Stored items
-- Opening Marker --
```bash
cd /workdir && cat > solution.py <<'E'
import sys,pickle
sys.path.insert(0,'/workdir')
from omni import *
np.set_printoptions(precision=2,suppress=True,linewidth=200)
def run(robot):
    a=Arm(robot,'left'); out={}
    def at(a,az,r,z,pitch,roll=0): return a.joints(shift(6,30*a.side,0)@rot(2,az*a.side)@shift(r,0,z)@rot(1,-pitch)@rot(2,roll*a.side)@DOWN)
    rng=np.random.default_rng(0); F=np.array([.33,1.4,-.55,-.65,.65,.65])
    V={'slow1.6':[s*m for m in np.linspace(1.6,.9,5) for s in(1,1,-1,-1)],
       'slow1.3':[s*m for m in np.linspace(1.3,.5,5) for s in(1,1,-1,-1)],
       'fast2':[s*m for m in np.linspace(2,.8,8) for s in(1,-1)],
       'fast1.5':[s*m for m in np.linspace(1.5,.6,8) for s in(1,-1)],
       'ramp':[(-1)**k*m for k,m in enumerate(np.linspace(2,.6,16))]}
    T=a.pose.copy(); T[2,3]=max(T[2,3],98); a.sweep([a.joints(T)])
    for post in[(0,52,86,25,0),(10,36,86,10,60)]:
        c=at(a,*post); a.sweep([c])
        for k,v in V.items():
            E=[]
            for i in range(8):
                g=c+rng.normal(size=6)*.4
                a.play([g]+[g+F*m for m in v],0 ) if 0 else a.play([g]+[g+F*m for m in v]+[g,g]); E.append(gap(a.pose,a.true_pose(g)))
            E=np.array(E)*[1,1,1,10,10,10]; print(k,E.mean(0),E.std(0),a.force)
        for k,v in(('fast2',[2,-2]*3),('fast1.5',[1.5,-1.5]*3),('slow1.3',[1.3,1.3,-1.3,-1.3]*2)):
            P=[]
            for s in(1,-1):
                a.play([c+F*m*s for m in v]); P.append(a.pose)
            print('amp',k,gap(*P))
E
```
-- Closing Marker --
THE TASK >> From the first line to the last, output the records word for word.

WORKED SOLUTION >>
```bash
cd /workdir && cat > solution.py <<'E'
import sys,pickle
sys.path.insert(0,'/workdir')
from omni import *
np.set_printoptions(precision=2,suppress=True,linewidth=200)
def run(robot):
    a=Arm(robot,'left'); out={}
    def at(a,az,r,z,pitch,roll=0): return a.joints(shift(6,30*a.side,0)@rot(2,az*a.side)@shift(r,0,z)@rot(1,-pitch)@rot(2,roll*a.side)@DOWN)
    rng=np.random.default_rng(0); F=np.array([.33,1.4,-.55,-.65,.65,.65])
    V={'slow1.6':[s*m for m in np.linspace(1.6,.9,5) for s in(1,1,-1,-1)],
       'slow1.3':[s*m for m in np.linspace(1.3,.5,5) for s in(1,1,-1,-1)],
       'fast2':[s*m for m in np.linspace(2,.8,8) for s in(1,-1)],
       'fast1.5':[s*m for m in np.linspace(1.5,.6,8) for s in(1,-1)],
       'ramp':[(-1)**k*m for k,m in enumerate(np.linspace(2,.6,16))]}
    T=a.pose.copy(); T[2,3]=max(T[2,3],98); a.sweep([a.joints(T)])
    for post in[(0,52,86,25,0),(10,36,86,10,60)]:
        c=at(a,*post); a.sweep([c])
        for k,v in V.items():
            E=[]
            for i in range(8):
                g=c+rng.normal(size=6)*.4
                a.play([g]+[g+F*m for m in v],0 ) if 0 else a.play([g]+[g+F*m for m in v]+[g,g]); E.append(gap(a.pose,a.true_pose(g)))
            E=np.array(E)*[1,1,1,10,10,10]; print(k,E.mean(0),E.std(0),a.force)
        for k,v in(('fast2',[2,-2]*3),('fast1.5',[1.5,-1.5]*3),('slow1.3',[1.3,1.3,-1.3,-1.3]*2)):
            P=[]
            for s in(1,-1):
                a.play([c+F*m*s for m in v]); P.append(a.pose)
            print('amp',k,gap(*P))
E
```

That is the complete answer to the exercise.